The second Eckel posting I’m blogging is very related: his emerging preference for strong testing rather than strong typing. Huge experience in C++/Java, but some personal experience with high-productivity, low-problem Python systems has caused him to reconsider a very basic, long-held assumption. Here he makes an analogy to the productivity boost the compiler brought us:

It’s very much like going from old C to C++. Suddenly, the compiler was performing many more tests for you and your code was getting right, faster. But those syntax tests can only go so far. The compiler cannot know how you expect the program to behave, so you must “extend” the compiler by adding unit tests (regardless of the language you’re using). If you do this, you can make sweeping changes (refactoring code or modifying design) in a rapid manner because you know that your suite of tests will back you up, and immediately fail if there’s a problem - just like a compilation fails when there’s a syntax problem.

What will the post-TDD programming shift bring? I want Eckel’s posting where he says “It’s very much like going from old strong-typed languages to weak-typed, test-driven development. Suddenly, your tests were catching all your bugs as fast as you wrote your code. But those tests can only go so far. Now, …”

Oh please God, let it be ready for primetime…

Saturday, June 19th, 2004

Signed up today (well, tomorrow, according to system timestamp–guess that’s Russia) for resharper EAP at intellij’s confluence community site. VS.NET has been a major disappointment since IDEA; I can’t wait for nav, dead-code graying, and at least the push-it-around-and-rename-it refactoring stuff.

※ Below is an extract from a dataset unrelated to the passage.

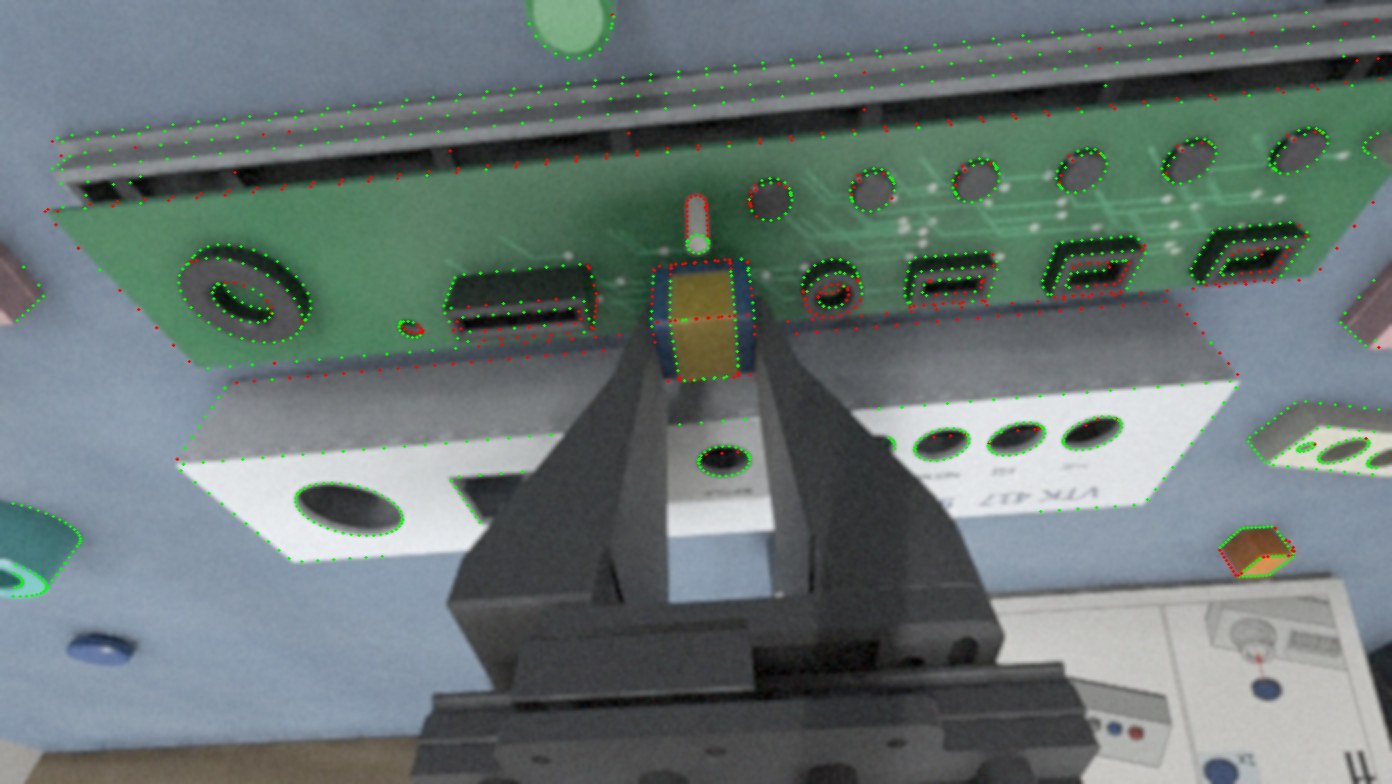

I’m the proud inheritor of a 4000-line C# class that needs some help bad.

No, I mean I’ve *really* just worked up a demo

Saturday, June 19th, 2004

Those tired of managers seeing demos and assuming the thing’s ’bout done can finally make it look like it was just thrown up, using a napkin look and feel. Here it is in action, for the java webstart swingset app.

(via TW Alan Francis’ blog)

(un)diaspora-ing

Friday, April 30th, 2004

Greg Gretsch highlights the brain drain (from Silicon Valley in this article at AlwaysOn) aspect of offshoring tech work, not just the building of know-how elsewhere, but the picking-up and going-home of the considerable numbers of foreigners who came here for educations and/or good tech work.

But which know-how? Americans and others who are actively offshoring activities will of course be learning lots about how and when to offshore, what are the “crown jewels,” what is higher up the value chain for deep-skill workers. Will that be interesting work? Will it be the kind of advantage that tech has been for some decades now?

What will draw back all those people who will have gone home?

What’s your encoding?

Friday, April 30th, 2004

Sam Ruby has started a survival guide for internationalization. It includes some references, of which I particularly liked Joel Spolsky’s minimal i18n bar for programmers. Platonic ideals, okay, now I’ve got it.